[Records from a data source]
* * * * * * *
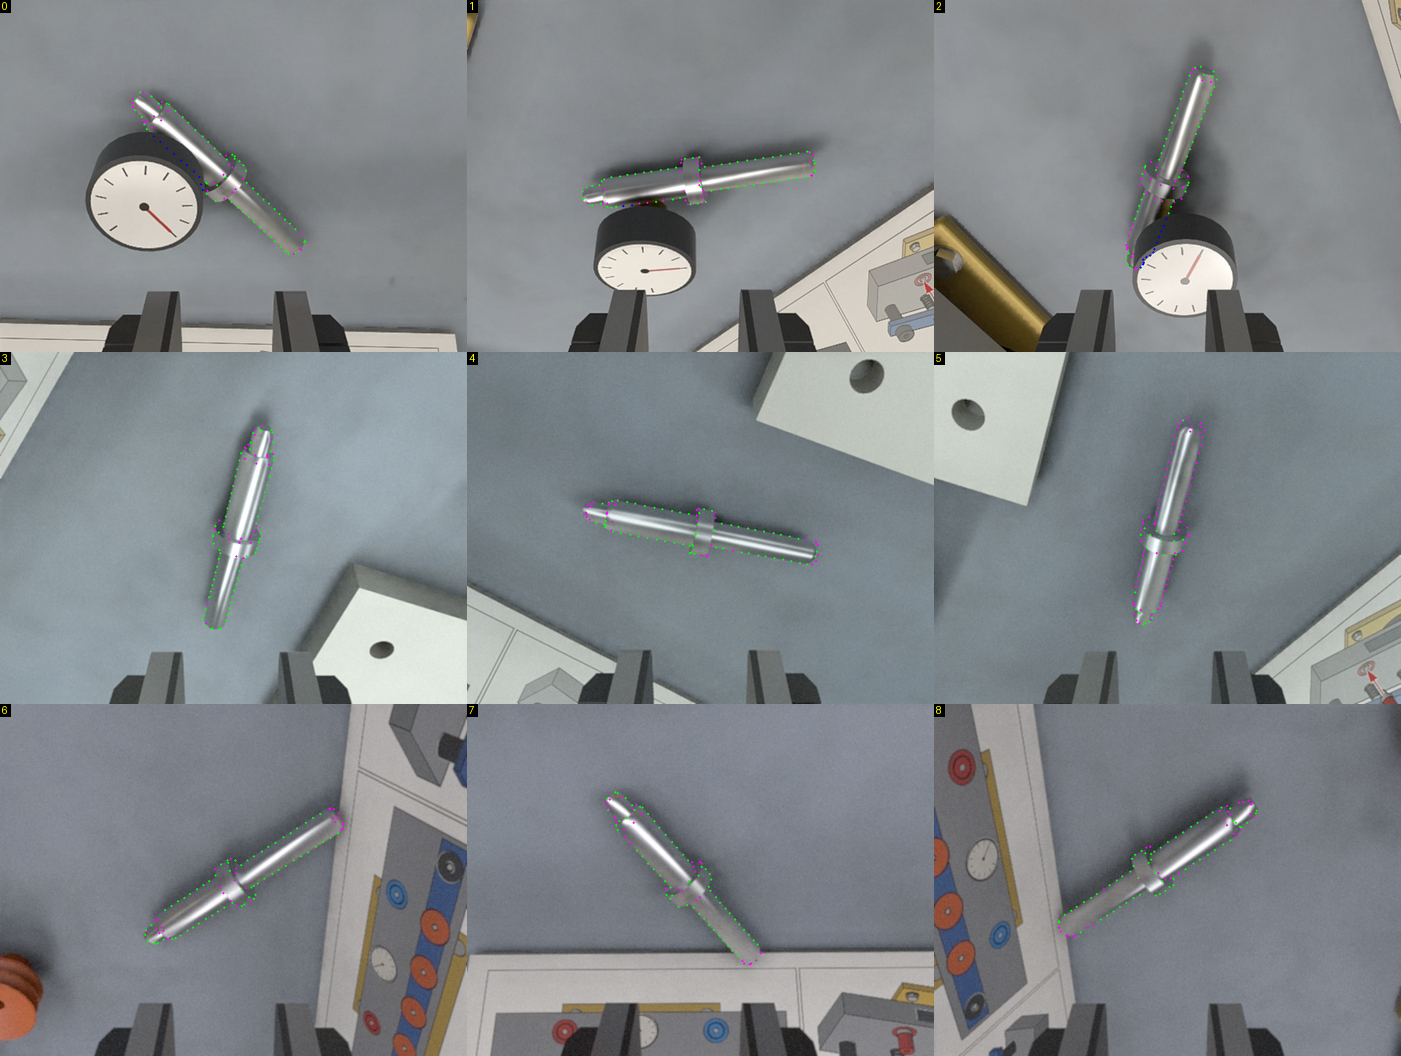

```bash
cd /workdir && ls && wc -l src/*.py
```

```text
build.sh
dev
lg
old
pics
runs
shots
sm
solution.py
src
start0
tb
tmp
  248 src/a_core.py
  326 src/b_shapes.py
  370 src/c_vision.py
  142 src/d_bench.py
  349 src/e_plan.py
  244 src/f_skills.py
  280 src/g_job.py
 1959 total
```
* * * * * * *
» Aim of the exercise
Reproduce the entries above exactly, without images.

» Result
```bash
cd /workdir && ls && wc -l src/*.py
```

```text
build.sh
dev
lg
old
pics
runs
shots
sm
solution.py
src
start0
tb
tmp
  248 src/a_core.py
  326 src/b_shapes.py
  370 src/c_vision.py
  142 src/d_bench.py
  349 src/e_plan.py
  244 src/f_skills.py
  280 src/g_job.py
 1959 total
```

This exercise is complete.